Pior é que, quando o consumidor chega em casa e acende o fogão, ele leva mais uma facada: o gás de cozinha não subiu os 12% estimados pela Petrobras quando anunciou os aumentos dos combustíveis, no primeiro dia de novembro. O botijão de 13 quilos está sendo vendido com reajustes de até 25% (quando a perspectiva era de 12%) porque a definição do aumento depende da política de cada distribuidor. Exatamente como aconteceu com a gasolina e o óleo diesel. Os distribuidores estão abusando, apesar da ameaça da Agência Nacional do Petróleo (ANP) de intervir nos preços se houver abuso.
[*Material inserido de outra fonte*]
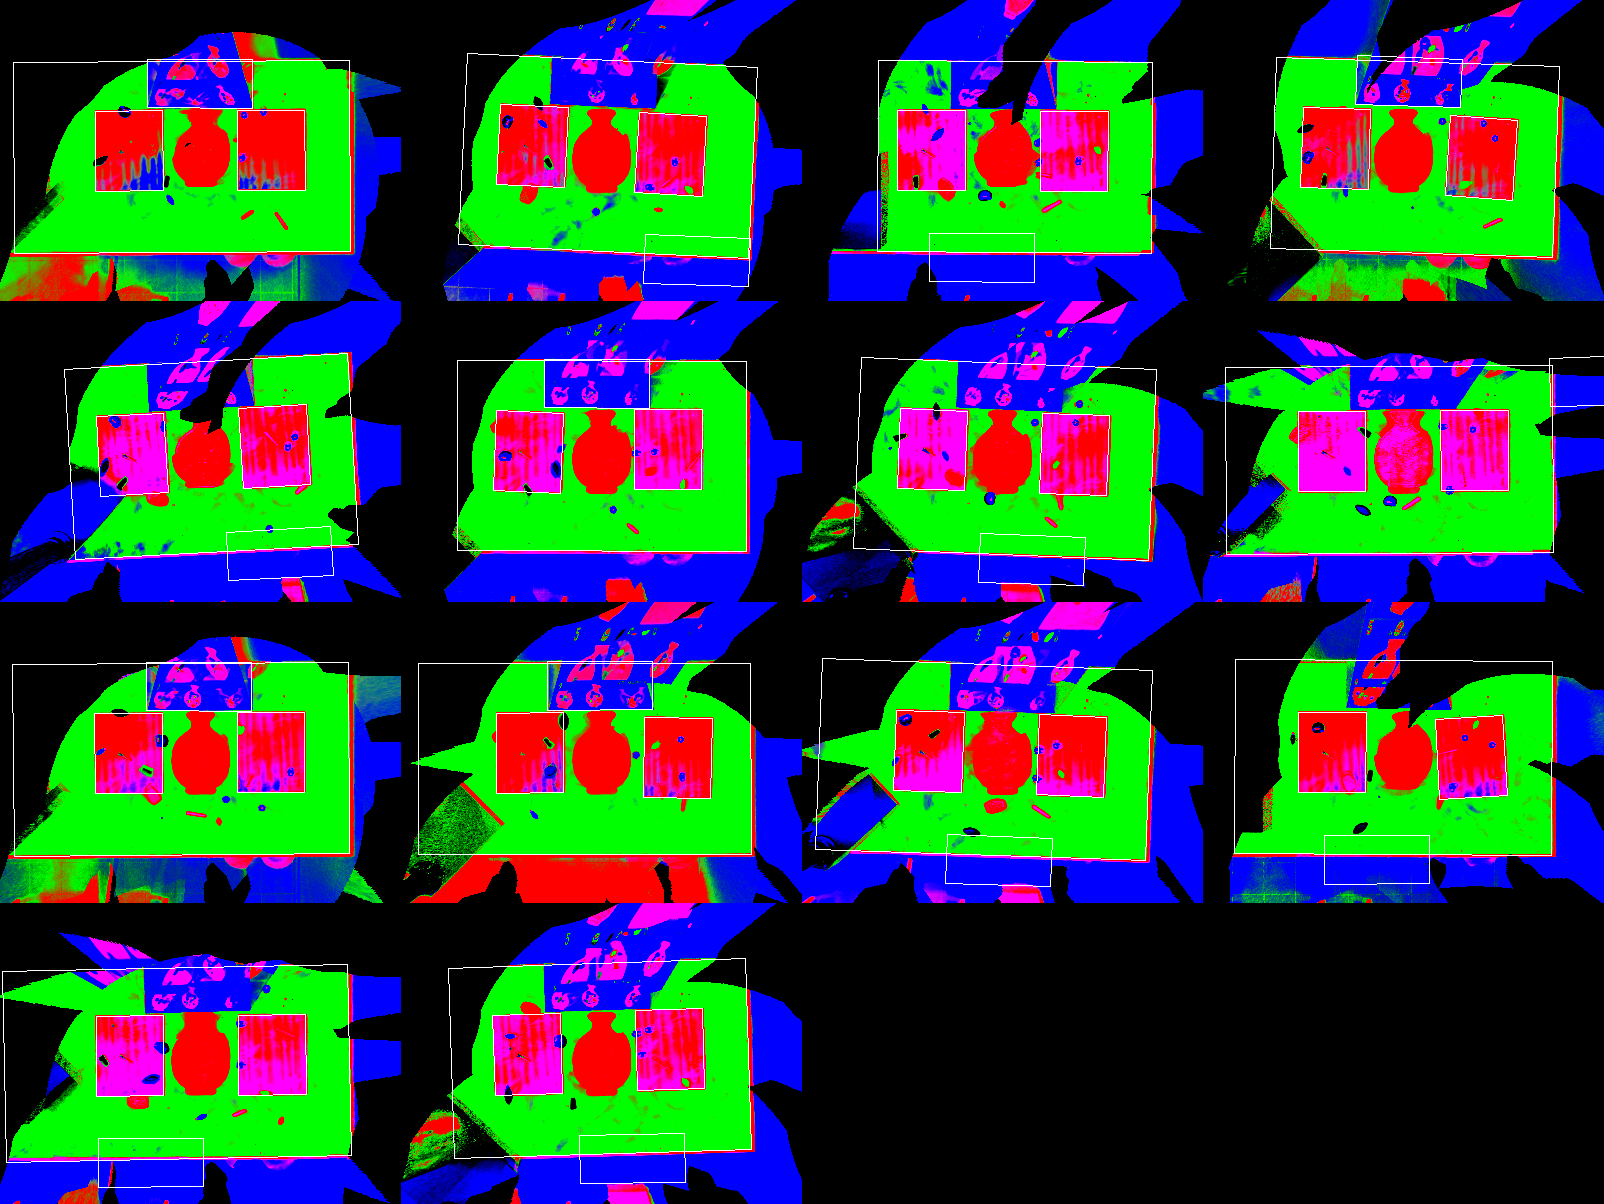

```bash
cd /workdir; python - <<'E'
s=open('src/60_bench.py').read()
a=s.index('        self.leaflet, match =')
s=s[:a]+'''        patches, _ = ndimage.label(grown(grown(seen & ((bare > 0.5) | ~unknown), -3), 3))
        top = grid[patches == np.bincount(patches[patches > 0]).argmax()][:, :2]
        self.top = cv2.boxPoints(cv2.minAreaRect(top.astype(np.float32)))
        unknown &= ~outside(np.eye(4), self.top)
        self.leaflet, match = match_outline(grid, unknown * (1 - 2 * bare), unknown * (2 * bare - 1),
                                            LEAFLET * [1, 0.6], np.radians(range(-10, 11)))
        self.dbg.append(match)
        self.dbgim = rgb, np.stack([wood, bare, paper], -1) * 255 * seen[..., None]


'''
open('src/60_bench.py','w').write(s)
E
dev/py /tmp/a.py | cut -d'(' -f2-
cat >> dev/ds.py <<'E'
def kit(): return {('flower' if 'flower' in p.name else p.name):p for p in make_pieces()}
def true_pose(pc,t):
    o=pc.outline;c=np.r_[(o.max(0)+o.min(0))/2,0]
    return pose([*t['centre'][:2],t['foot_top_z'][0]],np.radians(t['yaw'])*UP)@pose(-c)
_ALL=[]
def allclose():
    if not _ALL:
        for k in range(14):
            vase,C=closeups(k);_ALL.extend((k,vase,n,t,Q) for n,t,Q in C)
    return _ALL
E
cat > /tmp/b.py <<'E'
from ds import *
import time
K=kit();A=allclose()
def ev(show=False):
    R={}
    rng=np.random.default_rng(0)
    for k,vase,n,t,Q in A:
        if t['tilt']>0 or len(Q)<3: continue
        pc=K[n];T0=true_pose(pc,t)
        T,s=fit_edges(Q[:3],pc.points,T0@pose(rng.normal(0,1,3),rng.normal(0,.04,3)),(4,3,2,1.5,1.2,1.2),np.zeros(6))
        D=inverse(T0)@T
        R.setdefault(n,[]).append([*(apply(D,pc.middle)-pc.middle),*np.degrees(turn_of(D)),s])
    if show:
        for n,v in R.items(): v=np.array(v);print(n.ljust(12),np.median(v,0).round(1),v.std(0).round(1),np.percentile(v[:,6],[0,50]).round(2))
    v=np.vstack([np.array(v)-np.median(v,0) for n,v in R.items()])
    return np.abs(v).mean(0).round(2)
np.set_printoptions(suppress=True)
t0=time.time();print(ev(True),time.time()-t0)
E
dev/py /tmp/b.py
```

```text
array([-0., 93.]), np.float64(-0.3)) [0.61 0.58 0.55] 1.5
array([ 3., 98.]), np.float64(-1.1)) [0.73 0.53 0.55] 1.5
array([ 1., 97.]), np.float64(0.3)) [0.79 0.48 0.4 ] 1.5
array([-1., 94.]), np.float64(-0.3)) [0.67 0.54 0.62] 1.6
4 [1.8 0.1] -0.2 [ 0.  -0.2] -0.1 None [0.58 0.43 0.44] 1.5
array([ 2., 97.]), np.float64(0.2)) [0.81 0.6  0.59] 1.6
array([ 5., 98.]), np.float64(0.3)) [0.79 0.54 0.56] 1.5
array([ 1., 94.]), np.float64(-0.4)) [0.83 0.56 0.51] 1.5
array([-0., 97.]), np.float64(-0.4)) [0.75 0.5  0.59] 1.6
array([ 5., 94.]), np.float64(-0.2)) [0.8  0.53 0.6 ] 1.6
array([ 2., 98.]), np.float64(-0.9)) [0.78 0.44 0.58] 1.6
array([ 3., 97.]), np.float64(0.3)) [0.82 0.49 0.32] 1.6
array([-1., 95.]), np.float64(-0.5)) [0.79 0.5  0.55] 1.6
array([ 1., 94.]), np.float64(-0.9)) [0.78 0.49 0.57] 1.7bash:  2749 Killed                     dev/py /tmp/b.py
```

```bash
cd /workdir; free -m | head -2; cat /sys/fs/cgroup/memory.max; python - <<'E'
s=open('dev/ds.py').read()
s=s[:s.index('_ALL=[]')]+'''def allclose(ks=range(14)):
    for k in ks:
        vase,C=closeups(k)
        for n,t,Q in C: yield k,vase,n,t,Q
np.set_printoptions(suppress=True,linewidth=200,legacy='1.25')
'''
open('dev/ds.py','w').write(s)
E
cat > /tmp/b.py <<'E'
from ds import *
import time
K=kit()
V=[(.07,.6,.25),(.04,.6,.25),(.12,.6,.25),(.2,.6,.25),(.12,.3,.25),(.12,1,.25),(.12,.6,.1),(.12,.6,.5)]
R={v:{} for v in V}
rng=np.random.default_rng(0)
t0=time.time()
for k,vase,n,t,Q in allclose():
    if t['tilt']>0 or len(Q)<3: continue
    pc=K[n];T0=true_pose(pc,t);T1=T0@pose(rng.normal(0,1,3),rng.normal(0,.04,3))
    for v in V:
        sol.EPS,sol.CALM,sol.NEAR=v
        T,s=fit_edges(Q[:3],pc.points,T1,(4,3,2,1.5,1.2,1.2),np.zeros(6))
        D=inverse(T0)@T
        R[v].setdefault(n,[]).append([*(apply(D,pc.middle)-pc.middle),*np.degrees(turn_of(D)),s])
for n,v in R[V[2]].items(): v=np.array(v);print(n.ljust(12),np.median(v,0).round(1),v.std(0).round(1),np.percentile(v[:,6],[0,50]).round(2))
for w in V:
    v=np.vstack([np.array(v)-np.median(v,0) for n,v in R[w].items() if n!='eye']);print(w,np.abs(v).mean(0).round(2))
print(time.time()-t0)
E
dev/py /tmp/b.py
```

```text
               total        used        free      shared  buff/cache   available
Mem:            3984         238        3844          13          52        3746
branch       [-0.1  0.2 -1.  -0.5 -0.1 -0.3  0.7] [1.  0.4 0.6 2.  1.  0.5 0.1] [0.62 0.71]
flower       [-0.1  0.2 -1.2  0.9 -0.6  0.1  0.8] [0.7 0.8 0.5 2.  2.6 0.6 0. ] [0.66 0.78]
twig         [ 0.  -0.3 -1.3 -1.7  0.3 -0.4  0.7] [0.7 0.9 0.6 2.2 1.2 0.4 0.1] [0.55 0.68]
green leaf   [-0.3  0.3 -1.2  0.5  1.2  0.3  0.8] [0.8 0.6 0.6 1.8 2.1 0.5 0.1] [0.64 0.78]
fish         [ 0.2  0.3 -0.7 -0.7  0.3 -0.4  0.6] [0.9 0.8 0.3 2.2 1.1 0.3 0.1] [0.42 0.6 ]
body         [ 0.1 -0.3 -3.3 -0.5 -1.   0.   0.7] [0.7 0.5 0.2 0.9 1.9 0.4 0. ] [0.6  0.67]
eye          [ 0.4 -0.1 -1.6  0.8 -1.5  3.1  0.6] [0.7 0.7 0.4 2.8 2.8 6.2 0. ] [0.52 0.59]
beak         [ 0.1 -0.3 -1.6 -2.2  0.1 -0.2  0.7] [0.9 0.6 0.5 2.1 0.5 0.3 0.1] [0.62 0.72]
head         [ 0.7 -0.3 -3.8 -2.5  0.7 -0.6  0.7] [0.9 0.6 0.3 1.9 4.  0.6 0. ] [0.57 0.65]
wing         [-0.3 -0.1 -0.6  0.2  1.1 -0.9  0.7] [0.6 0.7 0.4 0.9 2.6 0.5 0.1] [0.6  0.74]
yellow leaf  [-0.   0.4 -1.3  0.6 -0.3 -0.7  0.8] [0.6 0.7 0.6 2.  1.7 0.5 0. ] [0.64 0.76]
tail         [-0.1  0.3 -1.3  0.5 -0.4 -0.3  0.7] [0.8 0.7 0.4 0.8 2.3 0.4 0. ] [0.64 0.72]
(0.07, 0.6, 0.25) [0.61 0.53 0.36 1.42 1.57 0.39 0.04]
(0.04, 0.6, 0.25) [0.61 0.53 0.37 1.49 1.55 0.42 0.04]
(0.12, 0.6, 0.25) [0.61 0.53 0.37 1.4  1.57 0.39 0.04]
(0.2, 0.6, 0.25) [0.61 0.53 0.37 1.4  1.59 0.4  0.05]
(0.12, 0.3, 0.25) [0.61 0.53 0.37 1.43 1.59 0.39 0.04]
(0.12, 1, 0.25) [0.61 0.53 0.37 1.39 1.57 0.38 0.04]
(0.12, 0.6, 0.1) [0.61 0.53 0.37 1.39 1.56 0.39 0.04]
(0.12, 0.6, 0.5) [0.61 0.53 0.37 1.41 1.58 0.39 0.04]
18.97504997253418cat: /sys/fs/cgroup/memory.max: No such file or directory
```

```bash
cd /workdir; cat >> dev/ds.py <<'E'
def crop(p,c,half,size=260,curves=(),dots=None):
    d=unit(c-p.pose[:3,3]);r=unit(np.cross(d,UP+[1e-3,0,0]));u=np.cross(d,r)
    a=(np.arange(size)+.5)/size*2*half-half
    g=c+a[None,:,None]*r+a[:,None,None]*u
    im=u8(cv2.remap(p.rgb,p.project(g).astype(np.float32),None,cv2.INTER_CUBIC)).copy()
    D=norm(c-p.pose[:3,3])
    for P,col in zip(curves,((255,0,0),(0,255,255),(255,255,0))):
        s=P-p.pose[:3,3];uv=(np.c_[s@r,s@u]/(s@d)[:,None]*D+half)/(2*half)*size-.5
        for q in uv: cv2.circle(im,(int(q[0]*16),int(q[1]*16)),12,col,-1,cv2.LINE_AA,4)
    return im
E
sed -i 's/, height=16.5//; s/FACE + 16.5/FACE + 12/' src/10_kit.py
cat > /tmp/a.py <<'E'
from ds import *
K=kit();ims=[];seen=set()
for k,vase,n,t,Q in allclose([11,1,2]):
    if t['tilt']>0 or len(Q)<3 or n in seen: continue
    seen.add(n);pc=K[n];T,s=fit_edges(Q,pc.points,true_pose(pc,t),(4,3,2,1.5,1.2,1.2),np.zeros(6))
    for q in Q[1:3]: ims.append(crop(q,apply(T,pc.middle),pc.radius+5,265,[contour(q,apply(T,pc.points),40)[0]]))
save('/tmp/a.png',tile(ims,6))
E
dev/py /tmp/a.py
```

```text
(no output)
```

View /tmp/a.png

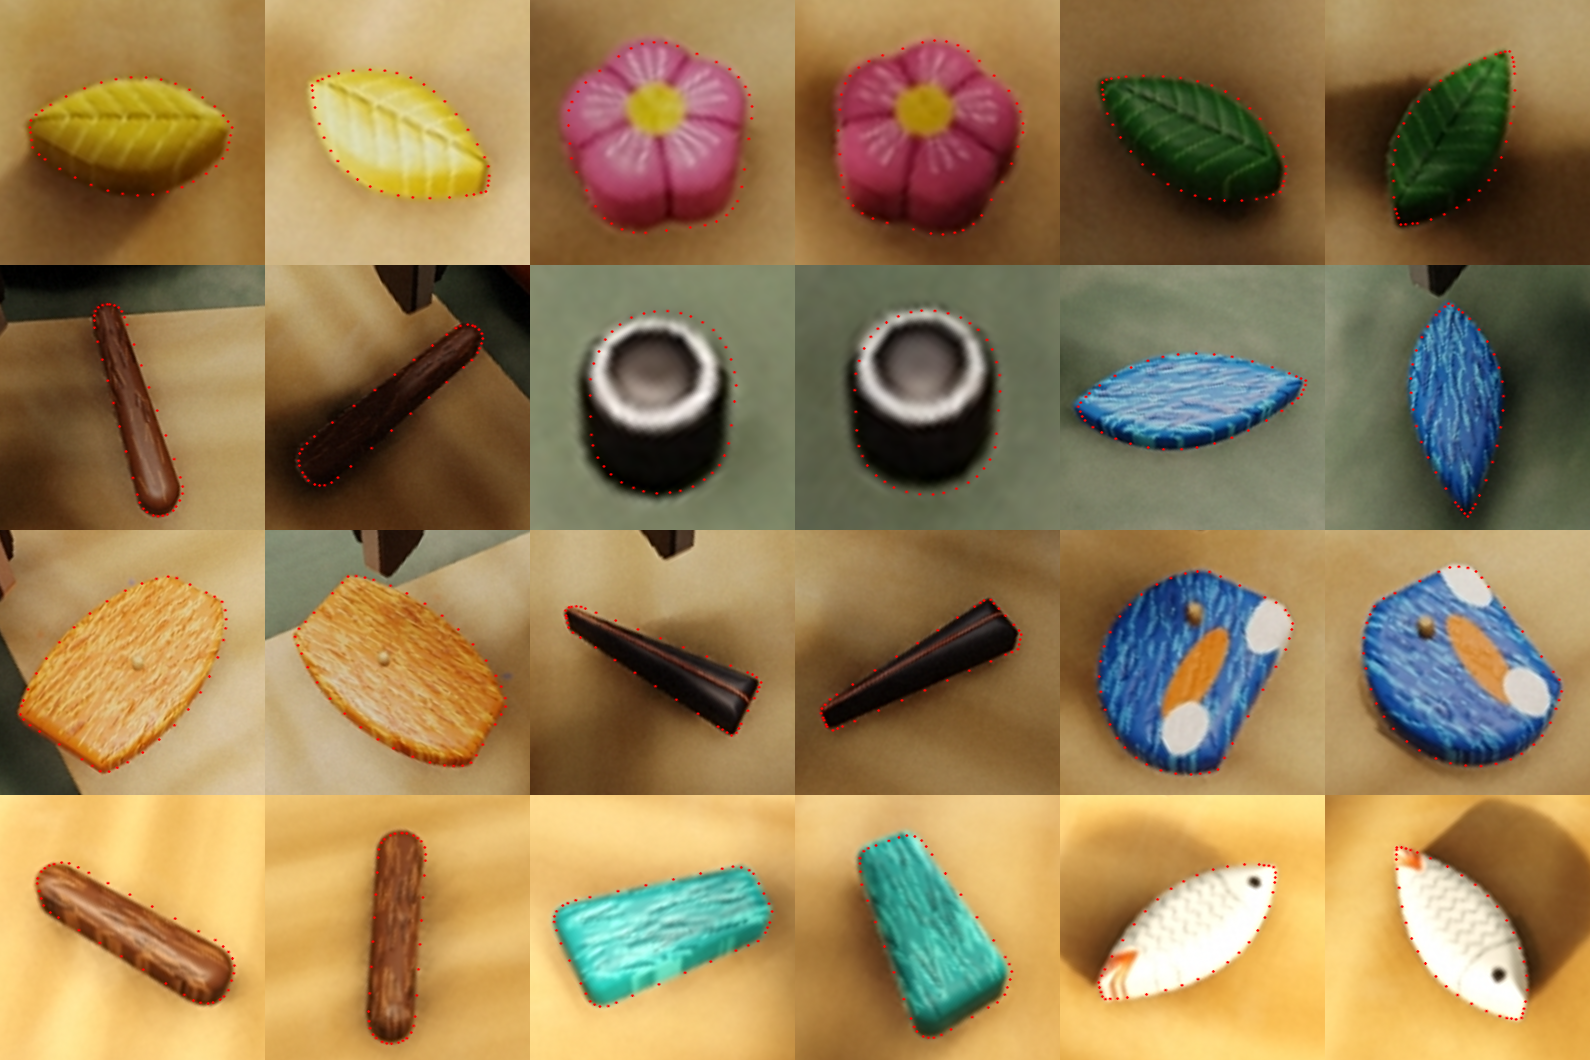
Abuso é o que não falta. Quem tem carro movido a álcool não escapou: os preços dispararam. Cada posto cobra o que quer, mas os aumentos nunca ficam aquém de 30%. A alta nos preços dos combustíveis deverá causar aumentos nos preços de 1,2% neste mês de novembro. E já estamos pagando mais pelas passagens aéreas: a Vasp aumentou o preço de suas passagens em 7%, repassando para o passageiro o impacto da alta de 14,8% do querosene de aviação. Com a mesma justificativa, o grupo Varig/Rio-Sul/Nordeste reajustou as passagens
em 7,5%, elevando o preço da ponte aérea Rio–São Paulo de R$ 287
para R$ 309. A TAM adotou o índice de 7,53% e a Gol ainda mantém a tarifa da ponte aérea em R$ 245.

Pãozinho – Calcula daqui, calcula dali e a frenética especulação com dólar em outubro, aliada aos aumentos de combustíveis, fará com que o brasileiro termine o ano de 2002 arcando com uma taxa de inflação que não ficará de jeito nenhum abaixo dos 6,5% previstos pela Fipe, que antes dos aumentos dos combustíveis previa uma taxa de 5,5%. O economista sênior do BankBoston, Marcelo Cypriani, acha que vai ser um pouco maior, na faixa dos 7%. “Agora que a eleição saiu da frente, a inflação vai ganhar as manchetes dos jornais”, ele diz. Já ganhou.

A alta do dólar também levou a Fipe a rever a previsão de inflação para 2003 de 3% para 5%. Uma das razões é apontada por Cypriani: os
preços que sobem em função do dólar neste ano vão provocar, em 2003, uma reação nos demais preços. E a inflação, ele estima, deve ficar perto dos 10%, um pouco menos ou um pouco mais. “Se não atingir os dois dígitos, será por pouco”, ele diz. O pãozinho não escapa. Continuará subindo porque o trigo está em alta no mercado internacional. E os salários? O salário mínimo deveria ser de R$ 1.270,40 em outubro, 6,3 vezes superior aos R$ 200 vigentes, de acordo com o Departamento Intersindical de Estatísticas e Estudos Sócio Econômicos (Dieese). A
base da estimativa é indiscutível: o valor da cesta básica mais cara, entre as 16 regiões pesquisadas.